La primera consideración es que la política democrática y, en particular, las opciones progresistas, deben feminizar sus estructuras, sus propuestas y sus estéticas. A la pregunta sobre si garantizar la mitad del poder, como respuesta a la representación paritaria de la sociedad, es condición necesaria para otra política, hay que responder afirmativamente, sin dudarlo. Pero la condición necesaria puede no ser suficiente si la paridad y la progresiva normalización de la incorporación de las mujeres en todos los órganos de decisión y en todos los sectores, sean los cuarteles o los consejos de administración, no van acompañadas de una permanente feminización de la política y de la manera de practicarla.
A las mujeres políticas, como a todas las demás, se las juzga doble cuando ejercen tareas directivas y se les paga la mitad en las otras, o no se les pagan, o se les añaden esfuerzos, en las cotidianas.
La hostilidad y, en algunos casos, la falta de respeto y el mal gusto («El batallón de modistillas de ZP», Antonio Burgos, 14-04-08) con los que algunos medios se han hecho eco del pestilente olor de prejuicios y opiniones de corte machista y misógino hacia el nuevo gobierno o hacia las nuevas portavoces parlamentarias, son un dato muy preocupante. Y un indicador clarísimo de las dificultades a la que hay que hacer frente.
El machismo tiene muchas caras: la soez, la humillante, la sexista, la agresiva, la violenta. Todas execrables. Pero también tiene la cara taimada, la socialmente aceptada y casi imperceptible, que contamina el discurso y las actitudes disfrazando el prejuicio de falsa cortesía, de disimulada desconfianza o de profundo recelo. Cuando no de celos y envidia, directamente, sin pasos intermedios.

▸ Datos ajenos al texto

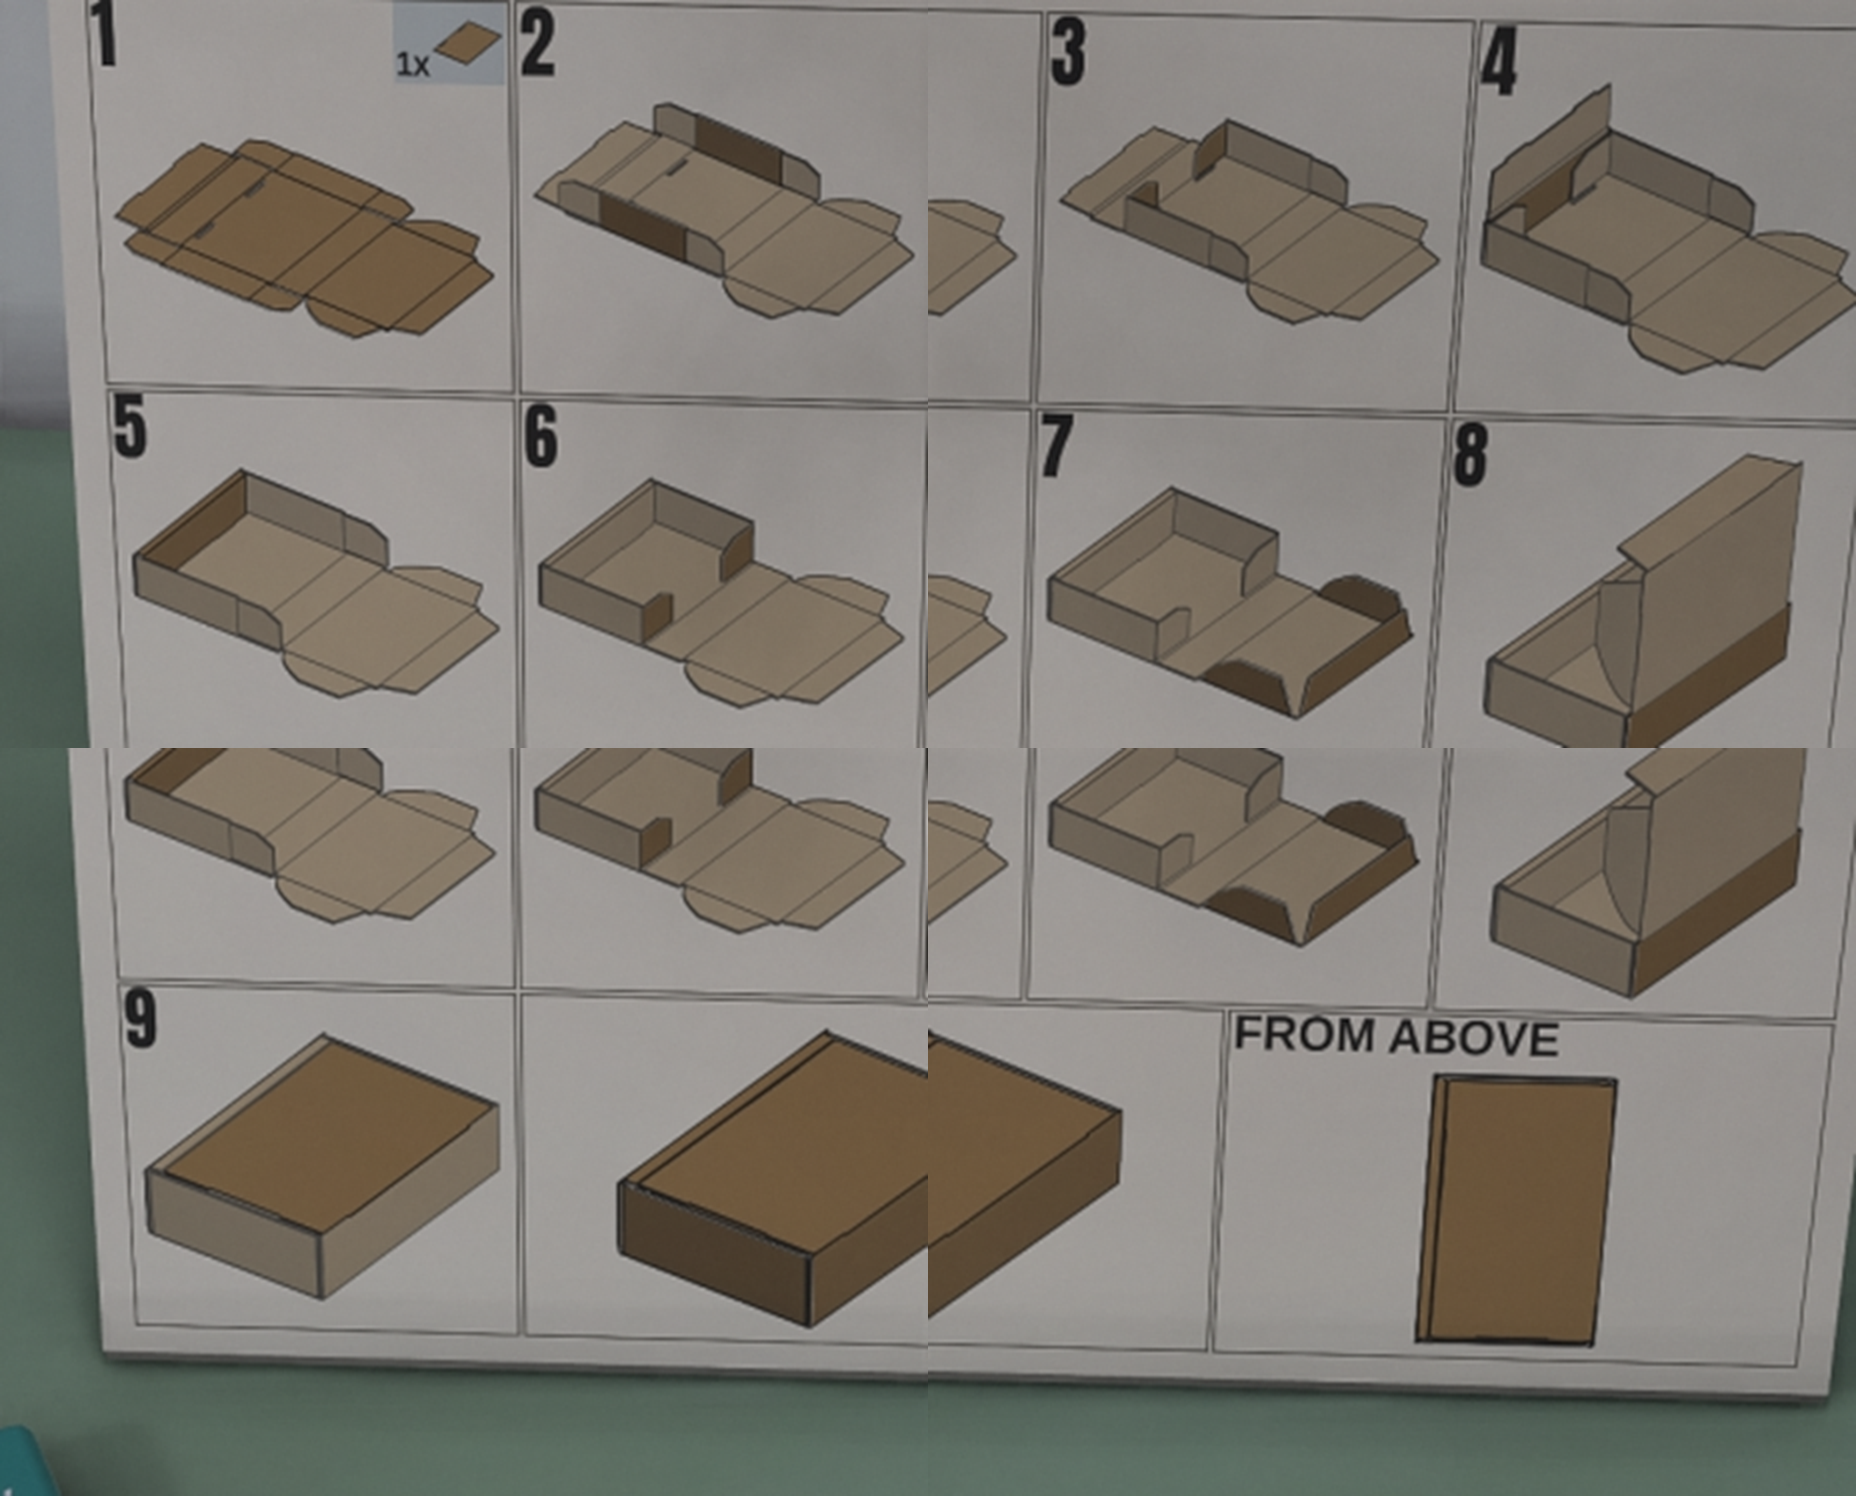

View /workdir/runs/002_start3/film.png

Los sintomáticos conatos de condescendencia («la recibiremos con el mismo respeto y más delicadeza si cabe») que se conocen de las primeras reacciones de la cúpula militar, no serán un problema para el ejercicio de la autoridad para la nueva ministra. Esa no es la cuestión. La jerarquía forma parte del ADN de la cultura castrense. Pero no se trata del poder, sino del poder diferenciado. De ejercerlo igual que ellos sin tener que ser como ellos, ni parecerlo, ni disculparse por ser diferente. Por ejemplo, la sonrisa espontánea de Carmen Chacón no será un inconveniente para su autoridad, pero sí es una oportunidad para que ésta se note de manera diferenciada. Si renuncia a ella para intentar ganar respetabilidad, quizás se equivoque y no consiga el efecto deseado. Para entendernos, mandar firmes -con autoridad y a la vez con una sonrisa, si quiere-, es el reto.
Vivimos un momento extraordinario. Actualmente, hay 14 mujeres en la presidencia de sus estados o en la jefatura de sus gobiernos, aunque la paridad en los parlamentos y en los ejecutivos está lejos, todavía. Otras, como Hillary Clinton, están en pleno proceso electoral y pueden ampliar esta lista. Todas han tenido que hacer política en contextos sociales dominados fuertemente por clichés y estereotipos machistas, sexistas y discriminatorios. Todas han pagado un precio muy alto, con renuncias importantes y sacrificios adicionales. Pero allí donde gobiernan la acción política es -mayoritariamente- diferente, más justa, más igualitaria. Más democrática, en definitiva.
En 2007, la Unión Interparlamentaria, organización que agrupa a los parlamentos del mundo y que tiene estatus de observador permanente en Naciones Unidas, publicó un estudio que demuestra que las políticas públicas de orientación social cambian (y mucho) cuando las mujeres gobiernan.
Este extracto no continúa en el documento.